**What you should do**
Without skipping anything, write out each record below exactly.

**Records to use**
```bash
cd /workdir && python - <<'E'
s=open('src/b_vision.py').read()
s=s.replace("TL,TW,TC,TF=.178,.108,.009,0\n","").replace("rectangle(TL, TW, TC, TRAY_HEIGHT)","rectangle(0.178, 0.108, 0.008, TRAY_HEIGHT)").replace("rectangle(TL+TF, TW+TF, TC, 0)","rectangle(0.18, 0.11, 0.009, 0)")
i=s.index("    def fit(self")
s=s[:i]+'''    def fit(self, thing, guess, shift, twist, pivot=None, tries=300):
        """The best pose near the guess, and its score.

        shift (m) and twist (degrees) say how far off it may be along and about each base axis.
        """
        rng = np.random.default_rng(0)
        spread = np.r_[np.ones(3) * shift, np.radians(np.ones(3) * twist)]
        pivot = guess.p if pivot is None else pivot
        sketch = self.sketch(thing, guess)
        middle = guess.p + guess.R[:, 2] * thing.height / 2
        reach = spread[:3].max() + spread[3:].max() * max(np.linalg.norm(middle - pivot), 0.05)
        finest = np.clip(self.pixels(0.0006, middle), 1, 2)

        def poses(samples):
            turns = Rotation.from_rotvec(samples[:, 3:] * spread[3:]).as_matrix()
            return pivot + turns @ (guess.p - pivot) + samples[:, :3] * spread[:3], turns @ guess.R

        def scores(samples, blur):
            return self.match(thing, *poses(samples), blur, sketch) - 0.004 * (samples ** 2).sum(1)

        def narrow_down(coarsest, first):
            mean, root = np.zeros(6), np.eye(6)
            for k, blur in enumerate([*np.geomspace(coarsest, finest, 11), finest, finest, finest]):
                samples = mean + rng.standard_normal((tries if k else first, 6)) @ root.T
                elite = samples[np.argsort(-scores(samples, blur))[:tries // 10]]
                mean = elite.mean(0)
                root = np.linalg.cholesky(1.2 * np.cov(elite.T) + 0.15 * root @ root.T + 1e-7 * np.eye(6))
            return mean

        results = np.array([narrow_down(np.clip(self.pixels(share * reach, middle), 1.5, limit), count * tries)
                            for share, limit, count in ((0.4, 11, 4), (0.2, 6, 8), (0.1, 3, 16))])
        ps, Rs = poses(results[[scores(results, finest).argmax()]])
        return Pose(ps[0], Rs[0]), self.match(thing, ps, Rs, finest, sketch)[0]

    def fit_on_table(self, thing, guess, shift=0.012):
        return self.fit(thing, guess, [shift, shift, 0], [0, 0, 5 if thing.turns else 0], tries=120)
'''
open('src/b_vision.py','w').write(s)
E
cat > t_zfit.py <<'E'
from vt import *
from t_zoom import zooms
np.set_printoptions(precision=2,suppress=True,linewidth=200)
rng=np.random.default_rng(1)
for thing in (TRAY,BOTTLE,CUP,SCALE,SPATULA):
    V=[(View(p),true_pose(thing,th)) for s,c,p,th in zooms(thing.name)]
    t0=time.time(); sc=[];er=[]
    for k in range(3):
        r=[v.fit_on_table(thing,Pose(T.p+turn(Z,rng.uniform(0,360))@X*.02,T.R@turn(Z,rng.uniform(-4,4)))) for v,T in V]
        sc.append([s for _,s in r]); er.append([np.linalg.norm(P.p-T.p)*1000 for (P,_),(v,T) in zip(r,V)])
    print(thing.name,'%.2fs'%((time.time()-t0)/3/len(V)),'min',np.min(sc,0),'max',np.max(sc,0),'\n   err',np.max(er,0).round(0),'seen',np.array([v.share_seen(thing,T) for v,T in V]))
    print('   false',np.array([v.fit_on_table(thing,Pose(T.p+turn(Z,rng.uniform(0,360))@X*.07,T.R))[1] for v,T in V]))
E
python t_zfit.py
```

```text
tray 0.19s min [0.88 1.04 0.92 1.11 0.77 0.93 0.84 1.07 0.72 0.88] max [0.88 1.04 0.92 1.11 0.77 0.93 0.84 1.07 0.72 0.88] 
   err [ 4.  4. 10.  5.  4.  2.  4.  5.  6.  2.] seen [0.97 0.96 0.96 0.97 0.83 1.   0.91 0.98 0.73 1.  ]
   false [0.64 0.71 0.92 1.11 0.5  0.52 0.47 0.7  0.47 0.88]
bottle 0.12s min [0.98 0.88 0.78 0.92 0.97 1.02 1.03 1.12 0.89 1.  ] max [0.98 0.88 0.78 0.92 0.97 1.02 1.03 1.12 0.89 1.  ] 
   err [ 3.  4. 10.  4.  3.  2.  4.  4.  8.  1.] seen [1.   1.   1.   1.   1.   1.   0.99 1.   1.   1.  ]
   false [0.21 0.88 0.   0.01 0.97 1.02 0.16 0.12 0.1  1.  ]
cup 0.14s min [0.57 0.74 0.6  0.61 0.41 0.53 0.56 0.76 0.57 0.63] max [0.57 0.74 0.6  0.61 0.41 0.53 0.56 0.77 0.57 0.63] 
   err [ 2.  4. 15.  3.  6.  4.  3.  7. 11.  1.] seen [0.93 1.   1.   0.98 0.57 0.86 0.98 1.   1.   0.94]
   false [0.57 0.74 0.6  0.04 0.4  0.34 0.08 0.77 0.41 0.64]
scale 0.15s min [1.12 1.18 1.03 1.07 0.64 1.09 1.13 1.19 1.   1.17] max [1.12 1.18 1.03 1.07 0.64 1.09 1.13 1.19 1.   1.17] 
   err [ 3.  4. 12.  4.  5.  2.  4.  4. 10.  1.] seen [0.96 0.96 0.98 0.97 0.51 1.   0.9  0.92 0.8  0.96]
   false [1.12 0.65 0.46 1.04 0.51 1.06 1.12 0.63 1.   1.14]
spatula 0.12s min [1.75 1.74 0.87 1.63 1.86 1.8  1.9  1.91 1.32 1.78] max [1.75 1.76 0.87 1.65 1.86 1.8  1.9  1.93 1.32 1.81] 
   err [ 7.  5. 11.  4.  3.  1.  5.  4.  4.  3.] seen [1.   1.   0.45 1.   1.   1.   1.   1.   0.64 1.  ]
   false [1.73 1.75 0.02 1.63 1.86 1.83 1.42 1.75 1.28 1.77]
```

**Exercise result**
```bash
cd /workdir && python - <<'E'
s=open('src/b_vision.py').read()
s=s.replace("TL,TW,TC,TF=.178,.108,.009,0\n","").replace("rectangle(TL, TW, TC, TRAY_HEIGHT)","rectangle(0.178, 0.108, 0.008, TRAY_HEIGHT)").replace("rectangle(TL+TF, TW+TF, TC, 0)","rectangle(0.18, 0.11, 0.009, 0)")
i=s.index("    def fit(self")
s=s[:i]+'''    def fit(self, thing, guess, shift, twist, pivot=None, tries=300):
        """The best pose near the guess, and its score.

        shift (m) and twist (degrees) say how far off it may be along and about each base axis.
        """
        rng = np.random.default_rng(0)
        spread = np.r_[np.ones(3) * shift, np.radians(np.ones(3) * twist)]
        pivot = guess.p if pivot is None else pivot
        sketch = self.sketch(thing, guess)
        middle = guess.p + guess.R[:, 2] * thing.height / 2
        reach = spread[:3].max() + spread[3:].max() * max(np.linalg.norm(middle - pivot), 0.05)
        finest = np.clip(self.pixels(0.0006, middle), 1, 2)

        def poses(samples):
            turns = Rotation.from_rotvec(samples[:, 3:] * spread[3:]).as_matrix()
            return pivot + turns @ (guess.p - pivot) + samples[:, :3] * spread[:3], turns @ guess.R

        def scores(samples, blur):
            return self.match(thing, *poses(samples), blur, sketch) - 0.004 * (samples ** 2).sum(1)

        def narrow_down(coarsest, first):
            mean, root = np.zeros(6), np.eye(6)
            for k, blur in enumerate([*np.geomspace(coarsest, finest, 11), finest, finest, finest]):
                samples = mean + rng.standard_normal((tries if k else first, 6)) @ root.T
                elite = samples[np.argsort(-scores(samples, blur))[:tries // 10]]
                mean = elite.mean(0)
                root = np.linalg.cholesky(1.2 * np.cov(elite.T) + 0.15 * root @ root.T + 1e-7 * np.eye(6))
            return mean

        results = np.array([narrow_down(np.clip(self.pixels(share * reach, middle), 1.5, limit), count * tries)
                            for share, limit, count in ((0.4, 11, 4), (0.2, 6, 8), (0.1, 3, 16))])
        ps, Rs = poses(results[[scores(results, finest).argmax()]])
        return Pose(ps[0], Rs[0]), self.match(thing, ps, Rs, finest, sketch)[0]

    def fit_on_table(self, thing, guess, shift=0.012):
        return self.fit(thing, guess, [shift, shift, 0], [0, 0, 5 if thing.turns else 0], tries=120)
'''
open('src/b_vision.py','w').write(s)
E
cat > t_zfit.py <<'E'
from vt import *
from t_zoom import zooms
np.set_printoptions(precision=2,suppress=True,linewidth=200)
rng=np.random.default_rng(1)
for thing in (TRAY,BOTTLE,CUP,SCALE,SPATULA):
    V=[(View(p),true_pose(thing,th)) for s,c,p,th in zooms(thing.name)]
    t0=time.time(); sc=[];er=[]
    for k in range(3):
        r=[v.fit_on_table(thing,Pose(T.p+turn(Z,rng.uniform(0,360))@X*.02,T.R@turn(Z,rng.uniform(-4,4)))) for v,T in V]
        sc.append([s for _,s in r]); er.append([np.linalg.norm(P.p-T.p)*1000 for (P,_),(v,T) in zip(r,V)])
    print(thing.name,'%.2fs'%((time.time()-t0)/3/len(V)),'min',np.min(sc,0),'max',np.max(sc,0),'\n   err',np.max(er,0).round(0),'seen',np.array([v.share_seen(thing,T) for v,T in V]))
    print('   false',np.array([v.fit_on_table(thing,Pose(T.p+turn(Z,rng.uniform(0,360))@X*.07,T.R))[1] for v,T in V]))
E
python t_zfit.py
```

```text
tray 0.19s min [0.88 1.04 0.92 1.11 0.77 0.93 0.84 1.07 0.72 0.88] max [0.88 1.04 0.92 1.11 0.77 0.93 0.84 1.07 0.72 0.88] 
   err [ 4.  4. 10.  5.  4.  2.  4.  5.  6.  2.] seen [0.97 0.96 0.96 0.97 0.83 1.   0.91 0.98 0.73 1.  ]
   false [0.64 0.71 0.92 1.11 0.5  0.52 0.47 0.7  0.47 0.88]
bottle 0.12s min [0.98 0.88 0.78 0.92 0.97 1.02 1.03 1.12 0.89 1.  ] max [0.98 0.88 0.78 0.92 0.97 1.02 1.03 1.12 0.89 1.  ] 
   err [ 3.  4. 10.  4.  3.  2.  4.  4.  8.  1.] seen [1.   1.   1.   1.   1.   1.   0.99 1.   1.   1.  ]
   false [0.21 0.88 0.   0.01 0.97 1.02 0.16 0.12 0.1  1.  ]
cup 0.14s min [0.57 0.74 0.6  0.61 0.41 0.53 0.56 0.76 0.57 0.63] max [0.57 0.74 0.6  0.61 0.41 0.53 0.56 0.77 0.57 0.63] 
   err [ 2.  4. 15.  3.  6.  4.  3.  7. 11.  1.] seen [0.93 1.   1.   0.98 0.57 0.86 0.98 1.   1.   0.94]
   false [0.57 0.74 0.6  0.04 0.4  0.34 0.08 0.77 0.41 0.64]
scale 0.15s min [1.12 1.18 1.03 1.07 0.64 1.09 1.13 1.19 1.   1.17] max [1.12 1.18 1.03 1.07 0.64 1.09 1.13 1.19 1.   1.17] 
   err [ 3.  4. 12.  4.  5.  2.  4.  4. 10.  1.] seen [0.96 0.96 0.98 0.97 0.51 1.   0.9  0.92 0.8  0.96]
   false [1.12 0.65 0.46 1.04 0.51 1.06 1.12 0.63 1.   1.14]
spatula 0.12s min [1.75 1.74 0.87 1.63 1.86 1.8  1.9  1.91 1.32 1.78] max [1.75 1.76 0.87 1.65 1.86 1.8  1.9  1.93 1.32 1.81] 
   err [ 7.  5. 11.  4.  3.  1.  5.  4.  4.  3.] seen [1.   1.   0.45 1.   1.   1.   1.   1.   0.64 1.  ]
   false [1.73 1.75 0.02 1.63 1.86 1.83 1.42 1.75 1.28 1.77]
```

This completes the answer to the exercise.